La violenta agresión político-económica y social de parte de la plutocracia costarricense gobernante en estos momentos, su control absoluto de la Casa Presidencial y del parlamento, así como la acción perversamente tóxica del periodismo de odio y sus matrices mediáticas principales; no permiten una acción sindical basada en la ideología de la concertación. Connotados colegas dirigentes sindicales han caído en la trampa del diálogo social.

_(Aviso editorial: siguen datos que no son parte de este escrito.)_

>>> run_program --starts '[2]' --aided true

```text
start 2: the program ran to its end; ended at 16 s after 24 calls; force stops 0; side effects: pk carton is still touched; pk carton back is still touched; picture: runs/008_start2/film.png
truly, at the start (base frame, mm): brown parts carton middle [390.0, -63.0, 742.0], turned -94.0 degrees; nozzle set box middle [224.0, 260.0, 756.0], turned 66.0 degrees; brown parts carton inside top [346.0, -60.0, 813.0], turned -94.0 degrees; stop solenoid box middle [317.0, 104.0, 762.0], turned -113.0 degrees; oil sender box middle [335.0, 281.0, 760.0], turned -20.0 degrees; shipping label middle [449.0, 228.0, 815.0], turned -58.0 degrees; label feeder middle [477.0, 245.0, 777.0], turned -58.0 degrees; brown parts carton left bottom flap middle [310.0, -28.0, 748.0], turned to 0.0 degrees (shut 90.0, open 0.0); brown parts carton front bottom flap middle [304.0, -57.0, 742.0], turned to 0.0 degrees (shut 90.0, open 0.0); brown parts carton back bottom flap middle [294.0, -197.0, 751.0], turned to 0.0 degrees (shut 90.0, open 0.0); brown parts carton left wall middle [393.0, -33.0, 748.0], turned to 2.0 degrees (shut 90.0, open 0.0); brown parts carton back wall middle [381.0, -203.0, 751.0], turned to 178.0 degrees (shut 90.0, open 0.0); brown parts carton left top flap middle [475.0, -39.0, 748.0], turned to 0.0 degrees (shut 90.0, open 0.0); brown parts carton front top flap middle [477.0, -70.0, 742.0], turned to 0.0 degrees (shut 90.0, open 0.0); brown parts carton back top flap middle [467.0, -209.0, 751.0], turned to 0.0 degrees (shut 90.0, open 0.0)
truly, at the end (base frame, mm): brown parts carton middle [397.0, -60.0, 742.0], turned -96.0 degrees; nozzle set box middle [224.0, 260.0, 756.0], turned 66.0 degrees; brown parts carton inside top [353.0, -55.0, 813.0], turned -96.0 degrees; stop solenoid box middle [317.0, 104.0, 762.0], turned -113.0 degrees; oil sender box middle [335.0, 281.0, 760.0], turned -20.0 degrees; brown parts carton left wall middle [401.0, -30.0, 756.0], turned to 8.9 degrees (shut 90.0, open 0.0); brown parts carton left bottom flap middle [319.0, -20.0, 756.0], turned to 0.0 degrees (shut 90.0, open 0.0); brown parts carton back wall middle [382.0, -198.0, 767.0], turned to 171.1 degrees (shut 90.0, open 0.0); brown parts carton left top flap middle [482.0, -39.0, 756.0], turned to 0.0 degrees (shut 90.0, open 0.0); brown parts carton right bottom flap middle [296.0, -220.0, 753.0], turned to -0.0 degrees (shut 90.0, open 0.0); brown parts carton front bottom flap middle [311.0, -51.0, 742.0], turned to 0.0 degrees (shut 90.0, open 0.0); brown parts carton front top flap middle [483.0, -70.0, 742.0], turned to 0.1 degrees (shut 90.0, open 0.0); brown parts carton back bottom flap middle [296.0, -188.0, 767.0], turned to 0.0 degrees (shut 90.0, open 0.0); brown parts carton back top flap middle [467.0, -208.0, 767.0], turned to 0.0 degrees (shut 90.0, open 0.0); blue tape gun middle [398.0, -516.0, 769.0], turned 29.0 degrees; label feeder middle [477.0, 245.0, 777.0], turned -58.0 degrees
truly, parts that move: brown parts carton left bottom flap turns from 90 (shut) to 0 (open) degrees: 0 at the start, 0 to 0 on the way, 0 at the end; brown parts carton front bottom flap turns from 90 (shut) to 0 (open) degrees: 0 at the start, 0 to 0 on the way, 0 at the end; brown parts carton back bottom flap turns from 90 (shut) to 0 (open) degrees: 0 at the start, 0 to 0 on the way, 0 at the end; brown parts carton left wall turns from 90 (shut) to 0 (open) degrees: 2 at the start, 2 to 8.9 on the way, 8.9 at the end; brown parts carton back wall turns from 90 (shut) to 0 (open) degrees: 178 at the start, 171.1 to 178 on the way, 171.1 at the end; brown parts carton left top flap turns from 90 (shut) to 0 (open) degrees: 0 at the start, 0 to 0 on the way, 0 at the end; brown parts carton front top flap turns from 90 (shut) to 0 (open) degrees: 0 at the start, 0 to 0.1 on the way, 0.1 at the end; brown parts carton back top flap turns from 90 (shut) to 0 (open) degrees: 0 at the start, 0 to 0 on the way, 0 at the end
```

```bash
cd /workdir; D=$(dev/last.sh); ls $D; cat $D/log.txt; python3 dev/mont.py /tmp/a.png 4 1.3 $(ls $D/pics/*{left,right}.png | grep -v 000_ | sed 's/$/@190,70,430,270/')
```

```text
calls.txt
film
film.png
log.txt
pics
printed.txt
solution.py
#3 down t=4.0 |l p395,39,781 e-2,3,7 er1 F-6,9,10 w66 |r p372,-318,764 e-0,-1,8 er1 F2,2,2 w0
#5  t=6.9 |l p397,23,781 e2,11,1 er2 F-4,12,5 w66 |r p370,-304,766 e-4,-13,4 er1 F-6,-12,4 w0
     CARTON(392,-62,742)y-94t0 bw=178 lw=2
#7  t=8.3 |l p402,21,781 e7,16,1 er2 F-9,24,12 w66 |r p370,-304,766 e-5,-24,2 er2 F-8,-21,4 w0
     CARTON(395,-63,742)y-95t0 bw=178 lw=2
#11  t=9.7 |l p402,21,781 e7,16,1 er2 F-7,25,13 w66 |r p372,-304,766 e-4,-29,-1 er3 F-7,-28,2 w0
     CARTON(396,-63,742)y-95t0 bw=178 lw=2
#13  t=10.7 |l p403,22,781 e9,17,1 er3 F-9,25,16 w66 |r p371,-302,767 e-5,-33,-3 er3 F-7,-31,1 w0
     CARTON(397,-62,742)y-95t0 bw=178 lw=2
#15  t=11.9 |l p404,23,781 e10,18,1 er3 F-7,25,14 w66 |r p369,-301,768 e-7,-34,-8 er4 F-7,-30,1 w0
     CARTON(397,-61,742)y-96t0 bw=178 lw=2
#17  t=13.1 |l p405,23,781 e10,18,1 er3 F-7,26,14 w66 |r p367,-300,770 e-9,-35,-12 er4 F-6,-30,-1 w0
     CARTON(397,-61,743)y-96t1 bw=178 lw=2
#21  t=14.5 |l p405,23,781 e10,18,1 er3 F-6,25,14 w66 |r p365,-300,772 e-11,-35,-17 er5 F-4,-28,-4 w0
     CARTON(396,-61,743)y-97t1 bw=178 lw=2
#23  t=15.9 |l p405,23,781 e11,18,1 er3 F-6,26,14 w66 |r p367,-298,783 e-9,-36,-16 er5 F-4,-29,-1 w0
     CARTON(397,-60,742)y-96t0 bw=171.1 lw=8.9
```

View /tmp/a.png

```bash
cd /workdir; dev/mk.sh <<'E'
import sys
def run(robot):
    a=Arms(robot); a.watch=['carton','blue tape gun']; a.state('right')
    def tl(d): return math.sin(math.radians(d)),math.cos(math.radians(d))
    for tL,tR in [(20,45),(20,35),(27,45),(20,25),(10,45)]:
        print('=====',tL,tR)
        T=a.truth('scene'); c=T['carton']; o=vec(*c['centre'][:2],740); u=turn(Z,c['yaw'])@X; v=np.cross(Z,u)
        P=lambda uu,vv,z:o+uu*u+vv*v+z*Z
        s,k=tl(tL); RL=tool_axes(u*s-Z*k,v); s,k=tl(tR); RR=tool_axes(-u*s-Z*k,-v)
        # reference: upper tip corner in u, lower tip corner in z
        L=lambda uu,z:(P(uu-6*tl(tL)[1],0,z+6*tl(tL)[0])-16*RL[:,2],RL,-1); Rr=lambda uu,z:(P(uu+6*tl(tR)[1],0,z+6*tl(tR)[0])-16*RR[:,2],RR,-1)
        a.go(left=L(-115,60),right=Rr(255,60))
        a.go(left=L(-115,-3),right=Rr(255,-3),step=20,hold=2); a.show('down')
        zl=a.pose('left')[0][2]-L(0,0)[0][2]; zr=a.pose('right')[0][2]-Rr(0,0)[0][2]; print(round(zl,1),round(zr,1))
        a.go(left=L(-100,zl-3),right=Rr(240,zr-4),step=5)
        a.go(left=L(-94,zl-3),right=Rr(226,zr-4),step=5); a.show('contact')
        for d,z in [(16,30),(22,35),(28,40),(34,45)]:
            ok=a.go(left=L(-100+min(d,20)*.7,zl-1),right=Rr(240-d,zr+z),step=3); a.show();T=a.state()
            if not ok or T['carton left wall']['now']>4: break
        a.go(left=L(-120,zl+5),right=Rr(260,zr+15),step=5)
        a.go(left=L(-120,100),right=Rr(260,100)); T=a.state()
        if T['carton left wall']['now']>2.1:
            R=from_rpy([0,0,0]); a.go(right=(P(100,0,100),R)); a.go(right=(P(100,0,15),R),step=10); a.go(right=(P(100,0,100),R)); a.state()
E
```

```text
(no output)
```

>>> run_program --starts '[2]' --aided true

Ese nuevo sindicalismo clasista, en nuestro criterio, tiene que ver con la necesidad de la organización para la lucha de una amplia variedad de sectores, incluido micro-pequeños y hasta mediano empresariales, que la plutocracia gobernante  excluye, humilla, liquida y mata.

Es ese nuevo sindicalismo clasista que abre sus puertas para tales sectores excluidos, ya no solamente para fortalecerse a sí mismo; sino para el fortalecimiento colectivo de las clases y sectores que no cuentan en el nuevo esquema de organización estatal y de distribución de la riqueza que está imponiendo esa plutocracia reinante y sus servidores ideológico-políticos, así como sus mercaderes de la toxicidad mediática.